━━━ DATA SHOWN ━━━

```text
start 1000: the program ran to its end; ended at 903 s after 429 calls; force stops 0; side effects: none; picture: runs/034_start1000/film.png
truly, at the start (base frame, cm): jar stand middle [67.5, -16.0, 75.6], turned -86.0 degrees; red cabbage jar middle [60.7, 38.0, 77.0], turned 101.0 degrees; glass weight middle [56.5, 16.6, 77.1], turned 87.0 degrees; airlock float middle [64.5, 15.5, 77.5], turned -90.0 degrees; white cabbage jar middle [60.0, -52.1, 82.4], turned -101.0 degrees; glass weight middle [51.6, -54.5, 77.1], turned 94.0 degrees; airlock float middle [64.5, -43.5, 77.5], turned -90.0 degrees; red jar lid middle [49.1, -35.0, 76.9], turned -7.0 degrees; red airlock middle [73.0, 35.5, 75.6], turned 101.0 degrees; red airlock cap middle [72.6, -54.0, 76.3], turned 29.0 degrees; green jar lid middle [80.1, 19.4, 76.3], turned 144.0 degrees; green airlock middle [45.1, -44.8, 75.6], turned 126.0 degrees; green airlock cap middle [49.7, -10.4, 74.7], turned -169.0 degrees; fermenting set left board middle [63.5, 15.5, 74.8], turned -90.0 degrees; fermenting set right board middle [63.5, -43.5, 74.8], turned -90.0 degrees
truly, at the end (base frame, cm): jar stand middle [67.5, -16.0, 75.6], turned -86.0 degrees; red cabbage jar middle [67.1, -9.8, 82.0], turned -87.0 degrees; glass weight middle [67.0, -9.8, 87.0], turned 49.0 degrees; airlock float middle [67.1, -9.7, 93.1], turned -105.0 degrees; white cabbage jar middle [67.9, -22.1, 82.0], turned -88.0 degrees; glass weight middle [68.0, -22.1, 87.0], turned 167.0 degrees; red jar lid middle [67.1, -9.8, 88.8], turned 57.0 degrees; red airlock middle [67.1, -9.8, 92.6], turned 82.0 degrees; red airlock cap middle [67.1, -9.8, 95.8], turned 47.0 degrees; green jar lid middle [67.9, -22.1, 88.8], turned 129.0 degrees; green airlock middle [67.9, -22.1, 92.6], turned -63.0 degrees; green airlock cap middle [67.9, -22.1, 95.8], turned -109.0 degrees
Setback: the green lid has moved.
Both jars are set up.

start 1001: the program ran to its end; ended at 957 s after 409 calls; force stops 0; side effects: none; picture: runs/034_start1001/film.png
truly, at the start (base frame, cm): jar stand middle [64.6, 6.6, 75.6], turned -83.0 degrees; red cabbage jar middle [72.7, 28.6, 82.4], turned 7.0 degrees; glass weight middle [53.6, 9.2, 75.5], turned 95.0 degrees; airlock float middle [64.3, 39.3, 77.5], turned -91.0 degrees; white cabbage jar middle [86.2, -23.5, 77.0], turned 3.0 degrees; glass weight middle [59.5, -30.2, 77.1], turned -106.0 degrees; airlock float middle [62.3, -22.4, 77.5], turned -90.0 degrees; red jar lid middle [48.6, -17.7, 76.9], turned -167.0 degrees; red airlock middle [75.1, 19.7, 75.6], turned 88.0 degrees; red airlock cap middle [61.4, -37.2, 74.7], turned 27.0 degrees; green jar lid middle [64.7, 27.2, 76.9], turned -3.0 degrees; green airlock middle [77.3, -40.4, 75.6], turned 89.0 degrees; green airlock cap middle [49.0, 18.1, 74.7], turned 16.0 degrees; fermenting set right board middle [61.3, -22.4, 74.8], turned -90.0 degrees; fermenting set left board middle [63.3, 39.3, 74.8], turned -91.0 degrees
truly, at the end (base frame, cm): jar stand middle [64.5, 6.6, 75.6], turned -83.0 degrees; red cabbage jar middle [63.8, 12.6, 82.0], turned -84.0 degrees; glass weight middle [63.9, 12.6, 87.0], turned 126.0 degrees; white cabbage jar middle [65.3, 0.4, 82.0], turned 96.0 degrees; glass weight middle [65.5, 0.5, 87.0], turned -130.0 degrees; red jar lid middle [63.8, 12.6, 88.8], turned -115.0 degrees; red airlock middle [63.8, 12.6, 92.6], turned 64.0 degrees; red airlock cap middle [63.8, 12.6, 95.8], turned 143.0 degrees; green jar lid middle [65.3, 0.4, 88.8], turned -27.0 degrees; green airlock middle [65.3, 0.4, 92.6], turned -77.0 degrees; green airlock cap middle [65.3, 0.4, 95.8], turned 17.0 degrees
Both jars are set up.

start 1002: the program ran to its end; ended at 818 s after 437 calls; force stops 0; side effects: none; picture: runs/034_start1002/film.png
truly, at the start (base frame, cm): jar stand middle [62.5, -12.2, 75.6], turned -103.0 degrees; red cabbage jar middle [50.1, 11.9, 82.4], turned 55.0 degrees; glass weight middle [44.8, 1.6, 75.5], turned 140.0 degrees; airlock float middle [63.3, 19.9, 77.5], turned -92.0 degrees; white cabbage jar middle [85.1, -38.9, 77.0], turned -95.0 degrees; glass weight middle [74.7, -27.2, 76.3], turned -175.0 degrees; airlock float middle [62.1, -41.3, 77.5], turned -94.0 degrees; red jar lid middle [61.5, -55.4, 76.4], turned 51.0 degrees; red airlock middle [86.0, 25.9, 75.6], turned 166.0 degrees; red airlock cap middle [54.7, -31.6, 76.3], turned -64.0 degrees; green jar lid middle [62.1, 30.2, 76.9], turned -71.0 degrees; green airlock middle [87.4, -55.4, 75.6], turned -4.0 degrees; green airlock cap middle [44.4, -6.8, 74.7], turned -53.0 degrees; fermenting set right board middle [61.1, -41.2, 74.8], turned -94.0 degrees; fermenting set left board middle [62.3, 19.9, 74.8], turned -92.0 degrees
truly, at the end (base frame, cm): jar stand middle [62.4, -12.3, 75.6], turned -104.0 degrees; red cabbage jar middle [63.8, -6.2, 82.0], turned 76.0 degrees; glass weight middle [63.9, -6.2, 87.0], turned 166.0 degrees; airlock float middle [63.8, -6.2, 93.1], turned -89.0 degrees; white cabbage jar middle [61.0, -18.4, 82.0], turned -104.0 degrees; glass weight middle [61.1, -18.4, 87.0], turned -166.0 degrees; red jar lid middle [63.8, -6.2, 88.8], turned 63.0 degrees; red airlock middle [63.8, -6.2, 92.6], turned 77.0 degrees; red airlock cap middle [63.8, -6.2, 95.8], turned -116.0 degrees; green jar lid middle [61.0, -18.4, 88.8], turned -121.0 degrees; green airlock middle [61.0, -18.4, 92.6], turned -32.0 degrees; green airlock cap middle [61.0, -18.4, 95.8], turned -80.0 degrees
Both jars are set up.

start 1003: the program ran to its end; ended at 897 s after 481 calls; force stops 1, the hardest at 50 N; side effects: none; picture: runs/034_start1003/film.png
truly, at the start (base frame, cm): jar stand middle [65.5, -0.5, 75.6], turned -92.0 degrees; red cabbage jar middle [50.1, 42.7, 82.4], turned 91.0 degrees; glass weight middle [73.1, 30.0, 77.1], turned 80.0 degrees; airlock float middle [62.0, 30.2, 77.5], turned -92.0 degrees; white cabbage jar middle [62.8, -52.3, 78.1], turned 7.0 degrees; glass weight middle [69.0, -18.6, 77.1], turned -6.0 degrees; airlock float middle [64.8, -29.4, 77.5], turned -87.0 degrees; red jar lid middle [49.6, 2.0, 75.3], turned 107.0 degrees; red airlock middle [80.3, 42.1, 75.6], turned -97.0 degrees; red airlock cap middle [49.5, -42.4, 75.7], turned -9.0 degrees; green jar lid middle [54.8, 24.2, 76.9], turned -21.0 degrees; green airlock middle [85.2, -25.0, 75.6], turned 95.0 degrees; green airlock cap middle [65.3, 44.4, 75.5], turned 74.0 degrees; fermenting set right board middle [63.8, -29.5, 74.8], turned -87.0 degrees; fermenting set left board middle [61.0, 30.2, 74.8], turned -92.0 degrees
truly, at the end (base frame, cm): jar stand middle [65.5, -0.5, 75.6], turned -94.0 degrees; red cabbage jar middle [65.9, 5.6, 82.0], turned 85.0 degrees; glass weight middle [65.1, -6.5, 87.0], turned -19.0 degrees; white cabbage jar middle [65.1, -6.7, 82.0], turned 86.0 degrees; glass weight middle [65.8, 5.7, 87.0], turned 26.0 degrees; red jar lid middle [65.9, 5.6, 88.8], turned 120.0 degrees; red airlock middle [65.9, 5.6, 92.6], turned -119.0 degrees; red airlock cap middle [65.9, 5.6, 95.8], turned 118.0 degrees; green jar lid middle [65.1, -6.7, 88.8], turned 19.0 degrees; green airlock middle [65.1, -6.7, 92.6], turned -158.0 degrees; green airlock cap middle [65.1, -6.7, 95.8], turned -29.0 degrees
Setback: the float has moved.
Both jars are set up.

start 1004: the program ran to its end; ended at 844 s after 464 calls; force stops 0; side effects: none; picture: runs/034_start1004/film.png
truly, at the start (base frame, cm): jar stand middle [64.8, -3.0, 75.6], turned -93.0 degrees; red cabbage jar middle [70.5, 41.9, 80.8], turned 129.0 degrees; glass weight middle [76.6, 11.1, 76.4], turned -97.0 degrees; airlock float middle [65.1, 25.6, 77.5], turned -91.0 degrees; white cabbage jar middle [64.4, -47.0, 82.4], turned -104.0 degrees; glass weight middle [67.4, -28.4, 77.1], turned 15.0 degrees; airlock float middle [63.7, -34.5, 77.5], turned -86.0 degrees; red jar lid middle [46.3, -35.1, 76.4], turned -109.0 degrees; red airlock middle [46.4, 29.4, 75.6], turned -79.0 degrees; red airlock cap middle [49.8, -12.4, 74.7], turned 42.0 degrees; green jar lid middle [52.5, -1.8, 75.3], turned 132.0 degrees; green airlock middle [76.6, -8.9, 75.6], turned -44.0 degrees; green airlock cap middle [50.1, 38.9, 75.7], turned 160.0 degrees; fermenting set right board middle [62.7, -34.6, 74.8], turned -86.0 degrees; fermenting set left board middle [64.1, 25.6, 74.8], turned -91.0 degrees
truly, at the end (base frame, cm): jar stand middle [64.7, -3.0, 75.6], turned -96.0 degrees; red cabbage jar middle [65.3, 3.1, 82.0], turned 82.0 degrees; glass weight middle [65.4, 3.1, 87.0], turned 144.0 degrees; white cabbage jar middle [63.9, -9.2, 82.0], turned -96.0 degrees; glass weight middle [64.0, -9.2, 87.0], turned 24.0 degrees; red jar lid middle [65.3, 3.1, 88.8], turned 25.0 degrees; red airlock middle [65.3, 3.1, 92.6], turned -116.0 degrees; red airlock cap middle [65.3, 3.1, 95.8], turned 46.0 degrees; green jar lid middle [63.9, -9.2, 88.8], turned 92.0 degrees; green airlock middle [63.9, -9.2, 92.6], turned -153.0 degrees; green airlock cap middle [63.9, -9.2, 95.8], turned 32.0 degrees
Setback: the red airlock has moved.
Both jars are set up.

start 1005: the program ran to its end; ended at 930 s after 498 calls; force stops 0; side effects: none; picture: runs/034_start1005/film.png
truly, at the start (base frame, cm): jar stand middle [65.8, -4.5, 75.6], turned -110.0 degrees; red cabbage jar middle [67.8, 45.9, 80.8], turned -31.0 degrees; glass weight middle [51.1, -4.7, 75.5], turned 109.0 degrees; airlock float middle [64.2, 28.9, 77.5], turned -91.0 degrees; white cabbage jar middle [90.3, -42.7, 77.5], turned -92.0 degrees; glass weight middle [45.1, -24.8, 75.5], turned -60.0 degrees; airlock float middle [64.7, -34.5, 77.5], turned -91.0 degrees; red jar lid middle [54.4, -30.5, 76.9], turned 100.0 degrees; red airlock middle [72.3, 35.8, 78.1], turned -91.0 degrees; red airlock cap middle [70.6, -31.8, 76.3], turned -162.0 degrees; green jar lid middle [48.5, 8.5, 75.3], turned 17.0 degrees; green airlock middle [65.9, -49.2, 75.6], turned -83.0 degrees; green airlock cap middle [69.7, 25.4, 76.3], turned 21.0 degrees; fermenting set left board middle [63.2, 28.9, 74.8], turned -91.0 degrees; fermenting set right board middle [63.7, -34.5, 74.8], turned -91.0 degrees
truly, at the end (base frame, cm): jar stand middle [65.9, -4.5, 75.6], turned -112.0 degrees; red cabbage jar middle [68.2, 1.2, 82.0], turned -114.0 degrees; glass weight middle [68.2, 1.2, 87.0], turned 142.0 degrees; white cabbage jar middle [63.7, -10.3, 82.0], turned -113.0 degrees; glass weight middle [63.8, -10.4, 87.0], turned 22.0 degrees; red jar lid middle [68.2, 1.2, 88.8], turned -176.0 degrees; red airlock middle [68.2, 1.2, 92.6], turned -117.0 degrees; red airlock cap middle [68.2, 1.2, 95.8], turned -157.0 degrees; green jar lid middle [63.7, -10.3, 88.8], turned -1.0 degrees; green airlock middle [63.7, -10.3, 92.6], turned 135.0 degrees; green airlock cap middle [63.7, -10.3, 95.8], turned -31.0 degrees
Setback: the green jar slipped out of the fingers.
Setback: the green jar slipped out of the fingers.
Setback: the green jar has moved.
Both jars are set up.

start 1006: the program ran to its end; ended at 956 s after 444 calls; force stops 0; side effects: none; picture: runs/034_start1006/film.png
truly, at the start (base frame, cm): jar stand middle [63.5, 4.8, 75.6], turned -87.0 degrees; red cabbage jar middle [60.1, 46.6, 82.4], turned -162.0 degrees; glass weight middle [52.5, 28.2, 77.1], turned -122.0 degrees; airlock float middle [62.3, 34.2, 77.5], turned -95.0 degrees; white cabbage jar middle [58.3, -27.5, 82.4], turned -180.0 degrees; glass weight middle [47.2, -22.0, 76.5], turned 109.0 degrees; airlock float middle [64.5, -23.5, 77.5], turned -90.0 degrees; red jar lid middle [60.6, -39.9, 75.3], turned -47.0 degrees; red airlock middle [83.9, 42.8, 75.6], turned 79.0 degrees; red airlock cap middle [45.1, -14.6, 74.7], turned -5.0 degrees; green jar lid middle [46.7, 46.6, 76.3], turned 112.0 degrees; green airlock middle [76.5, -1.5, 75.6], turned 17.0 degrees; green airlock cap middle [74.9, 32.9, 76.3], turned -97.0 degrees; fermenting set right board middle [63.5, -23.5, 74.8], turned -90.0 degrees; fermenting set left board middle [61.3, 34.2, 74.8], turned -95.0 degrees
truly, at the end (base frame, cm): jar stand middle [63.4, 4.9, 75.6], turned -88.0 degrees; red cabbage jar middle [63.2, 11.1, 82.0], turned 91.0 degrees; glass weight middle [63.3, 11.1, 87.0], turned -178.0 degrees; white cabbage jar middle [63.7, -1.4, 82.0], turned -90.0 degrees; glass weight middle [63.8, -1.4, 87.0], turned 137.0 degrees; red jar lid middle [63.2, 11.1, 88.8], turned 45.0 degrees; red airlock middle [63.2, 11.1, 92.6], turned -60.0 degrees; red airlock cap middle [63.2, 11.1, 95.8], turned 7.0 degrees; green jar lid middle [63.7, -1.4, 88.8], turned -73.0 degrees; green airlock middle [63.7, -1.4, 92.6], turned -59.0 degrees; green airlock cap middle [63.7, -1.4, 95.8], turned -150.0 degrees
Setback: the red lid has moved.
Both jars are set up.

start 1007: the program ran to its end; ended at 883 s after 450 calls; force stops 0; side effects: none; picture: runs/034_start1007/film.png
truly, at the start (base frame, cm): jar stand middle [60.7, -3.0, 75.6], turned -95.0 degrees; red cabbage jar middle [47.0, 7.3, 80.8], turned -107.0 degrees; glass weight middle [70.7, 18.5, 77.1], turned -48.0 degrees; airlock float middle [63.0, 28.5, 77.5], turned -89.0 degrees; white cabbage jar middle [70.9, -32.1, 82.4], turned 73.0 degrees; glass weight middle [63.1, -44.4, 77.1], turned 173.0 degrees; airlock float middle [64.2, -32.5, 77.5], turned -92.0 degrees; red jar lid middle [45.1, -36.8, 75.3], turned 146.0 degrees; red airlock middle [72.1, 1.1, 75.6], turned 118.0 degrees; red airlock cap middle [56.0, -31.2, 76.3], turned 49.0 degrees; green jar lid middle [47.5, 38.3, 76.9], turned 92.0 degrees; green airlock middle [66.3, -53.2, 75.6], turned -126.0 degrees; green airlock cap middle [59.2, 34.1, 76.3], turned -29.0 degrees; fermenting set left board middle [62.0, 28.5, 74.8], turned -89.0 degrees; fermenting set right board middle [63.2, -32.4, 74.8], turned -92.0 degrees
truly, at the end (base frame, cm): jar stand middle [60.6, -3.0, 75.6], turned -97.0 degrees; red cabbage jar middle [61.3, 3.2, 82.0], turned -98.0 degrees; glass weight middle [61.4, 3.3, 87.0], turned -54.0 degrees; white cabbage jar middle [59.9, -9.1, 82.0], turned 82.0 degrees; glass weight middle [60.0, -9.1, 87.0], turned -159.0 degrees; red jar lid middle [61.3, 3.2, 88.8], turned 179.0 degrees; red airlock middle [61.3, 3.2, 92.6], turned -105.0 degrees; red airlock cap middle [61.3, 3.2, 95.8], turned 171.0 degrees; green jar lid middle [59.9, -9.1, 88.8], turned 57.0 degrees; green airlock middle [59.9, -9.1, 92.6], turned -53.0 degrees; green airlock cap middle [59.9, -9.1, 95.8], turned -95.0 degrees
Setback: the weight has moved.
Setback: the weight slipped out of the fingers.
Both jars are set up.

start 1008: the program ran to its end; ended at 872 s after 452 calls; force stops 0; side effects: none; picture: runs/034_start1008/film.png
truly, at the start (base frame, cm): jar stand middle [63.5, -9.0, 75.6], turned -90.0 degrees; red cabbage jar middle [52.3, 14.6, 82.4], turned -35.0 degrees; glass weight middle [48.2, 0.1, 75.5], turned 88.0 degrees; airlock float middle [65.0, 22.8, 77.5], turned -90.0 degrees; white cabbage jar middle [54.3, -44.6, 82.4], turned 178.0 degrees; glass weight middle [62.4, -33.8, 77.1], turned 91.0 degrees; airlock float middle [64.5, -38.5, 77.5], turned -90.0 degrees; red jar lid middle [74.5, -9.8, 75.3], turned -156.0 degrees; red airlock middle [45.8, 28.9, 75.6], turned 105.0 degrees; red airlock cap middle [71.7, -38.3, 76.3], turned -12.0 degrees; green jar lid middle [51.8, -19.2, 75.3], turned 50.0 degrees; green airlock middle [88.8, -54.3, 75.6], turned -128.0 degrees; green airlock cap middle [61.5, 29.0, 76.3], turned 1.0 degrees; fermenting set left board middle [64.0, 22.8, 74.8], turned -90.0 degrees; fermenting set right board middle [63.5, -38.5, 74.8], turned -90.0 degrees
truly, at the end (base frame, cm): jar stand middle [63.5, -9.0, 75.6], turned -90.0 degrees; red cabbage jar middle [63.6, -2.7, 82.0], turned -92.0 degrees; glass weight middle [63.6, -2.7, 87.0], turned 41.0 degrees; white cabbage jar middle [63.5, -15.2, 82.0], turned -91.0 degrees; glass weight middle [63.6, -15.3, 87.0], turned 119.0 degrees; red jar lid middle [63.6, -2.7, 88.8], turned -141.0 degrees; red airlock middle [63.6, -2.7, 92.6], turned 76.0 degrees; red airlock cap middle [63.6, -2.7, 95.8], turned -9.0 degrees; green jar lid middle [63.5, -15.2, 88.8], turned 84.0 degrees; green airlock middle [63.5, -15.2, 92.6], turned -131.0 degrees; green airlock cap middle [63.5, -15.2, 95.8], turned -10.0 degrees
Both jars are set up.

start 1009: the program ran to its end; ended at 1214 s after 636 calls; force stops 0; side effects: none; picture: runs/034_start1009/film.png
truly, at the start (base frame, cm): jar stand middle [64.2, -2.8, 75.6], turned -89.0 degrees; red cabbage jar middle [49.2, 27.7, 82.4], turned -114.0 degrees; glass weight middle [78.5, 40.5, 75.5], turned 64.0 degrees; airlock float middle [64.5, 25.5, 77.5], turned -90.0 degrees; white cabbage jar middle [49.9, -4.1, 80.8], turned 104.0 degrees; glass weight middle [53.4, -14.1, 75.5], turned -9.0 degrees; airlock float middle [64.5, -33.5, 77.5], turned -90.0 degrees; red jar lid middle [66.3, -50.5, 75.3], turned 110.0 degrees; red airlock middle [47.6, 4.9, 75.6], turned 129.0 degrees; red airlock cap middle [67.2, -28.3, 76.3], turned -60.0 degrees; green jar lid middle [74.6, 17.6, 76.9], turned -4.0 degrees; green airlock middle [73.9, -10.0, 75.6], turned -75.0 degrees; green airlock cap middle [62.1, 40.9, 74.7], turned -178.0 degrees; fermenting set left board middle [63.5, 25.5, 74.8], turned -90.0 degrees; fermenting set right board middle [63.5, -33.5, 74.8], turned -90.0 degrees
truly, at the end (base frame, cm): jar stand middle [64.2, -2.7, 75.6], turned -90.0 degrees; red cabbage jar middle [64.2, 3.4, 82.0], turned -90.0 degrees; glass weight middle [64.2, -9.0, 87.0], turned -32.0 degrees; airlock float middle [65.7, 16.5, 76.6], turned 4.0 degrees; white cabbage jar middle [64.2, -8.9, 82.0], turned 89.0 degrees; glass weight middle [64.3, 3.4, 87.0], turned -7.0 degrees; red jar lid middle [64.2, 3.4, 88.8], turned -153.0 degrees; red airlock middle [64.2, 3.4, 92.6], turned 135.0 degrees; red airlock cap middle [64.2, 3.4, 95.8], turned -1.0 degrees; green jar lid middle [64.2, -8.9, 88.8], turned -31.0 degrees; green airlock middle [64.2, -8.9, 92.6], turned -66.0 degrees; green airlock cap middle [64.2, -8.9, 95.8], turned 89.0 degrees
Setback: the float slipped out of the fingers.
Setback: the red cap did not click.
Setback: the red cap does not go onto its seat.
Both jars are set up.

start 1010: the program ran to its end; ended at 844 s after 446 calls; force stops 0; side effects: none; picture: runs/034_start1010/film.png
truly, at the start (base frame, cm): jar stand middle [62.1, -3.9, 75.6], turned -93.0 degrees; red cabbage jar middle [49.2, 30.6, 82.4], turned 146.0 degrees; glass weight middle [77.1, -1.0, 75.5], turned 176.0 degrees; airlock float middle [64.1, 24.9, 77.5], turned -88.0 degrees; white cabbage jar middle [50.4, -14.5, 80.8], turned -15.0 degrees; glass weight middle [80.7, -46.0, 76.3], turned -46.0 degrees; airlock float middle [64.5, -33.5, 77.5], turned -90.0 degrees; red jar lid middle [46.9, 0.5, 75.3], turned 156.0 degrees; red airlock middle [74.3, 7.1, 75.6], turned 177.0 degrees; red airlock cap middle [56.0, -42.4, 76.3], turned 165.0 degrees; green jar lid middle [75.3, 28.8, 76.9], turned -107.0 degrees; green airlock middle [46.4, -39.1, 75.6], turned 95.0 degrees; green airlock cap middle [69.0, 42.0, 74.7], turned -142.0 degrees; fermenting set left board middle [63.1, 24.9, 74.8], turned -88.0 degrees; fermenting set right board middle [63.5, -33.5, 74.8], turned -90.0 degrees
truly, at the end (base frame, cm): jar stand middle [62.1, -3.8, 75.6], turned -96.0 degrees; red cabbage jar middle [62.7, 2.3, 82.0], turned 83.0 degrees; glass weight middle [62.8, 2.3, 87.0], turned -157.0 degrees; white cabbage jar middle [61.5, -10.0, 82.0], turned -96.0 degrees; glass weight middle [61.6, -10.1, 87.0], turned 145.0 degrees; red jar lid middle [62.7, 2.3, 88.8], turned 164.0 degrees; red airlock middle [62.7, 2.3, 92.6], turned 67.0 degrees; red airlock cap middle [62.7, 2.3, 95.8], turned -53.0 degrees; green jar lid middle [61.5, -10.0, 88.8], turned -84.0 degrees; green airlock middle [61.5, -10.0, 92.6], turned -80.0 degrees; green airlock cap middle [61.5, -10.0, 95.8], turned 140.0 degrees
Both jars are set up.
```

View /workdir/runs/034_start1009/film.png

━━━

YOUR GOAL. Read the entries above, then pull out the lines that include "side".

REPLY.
start 1000: the program ran to its end; ended at 903 s after 429 calls; force stops 0; side effects: none; picture: runs/034_start1000/film.png
start 1001: the program ran to its end; ended at 957 s after 409 calls; force stops 0; side effects: none; picture: runs/034_start1001/film.png
start 1002: the program ran to its end; ended at 818 s after 437 calls; force stops 0; side effects: none; picture: runs/034_start1002/film.png
start 1003: the program ran to its end; ended at 897 s after 481 calls; force stops 1, the hardest at 50 N; side effects: none; picture: runs/034_start1003/film.png
start 1004: the program ran to its end; ended at 844 s after 464 calls; force stops 0; side effects: none; picture: runs/034_start1004/film.png
start 1005: the program ran to its end; ended at 930 s after 498 calls; force stops 0; side effects: none; picture: runs/034_start1005/film.png
start 1006: the program ran to its end; ended at 956 s after 444 calls; force stops 0; side effects: none; picture: runs/034_start1006/film.png
start 1007: the program ran to its end; ended at 883 s after 450 calls; force stops 0; side effects: none; picture: runs/034_start1007/film.png
start 1008: the program ran to its end; ended at 872 s after 452 calls; force stops 0; side effects: none; picture: runs/034_start1008/film.png
start 1009: the program ran to its end; ended at 1214 s after 636 calls; force stops 0; side effects: none; picture: runs/034_start1009/film.png
start 1010: the program ran to its end; ended at 844 s after 446 calls; force stops 0; side effects: none; picture: runs/034_start1010/film.png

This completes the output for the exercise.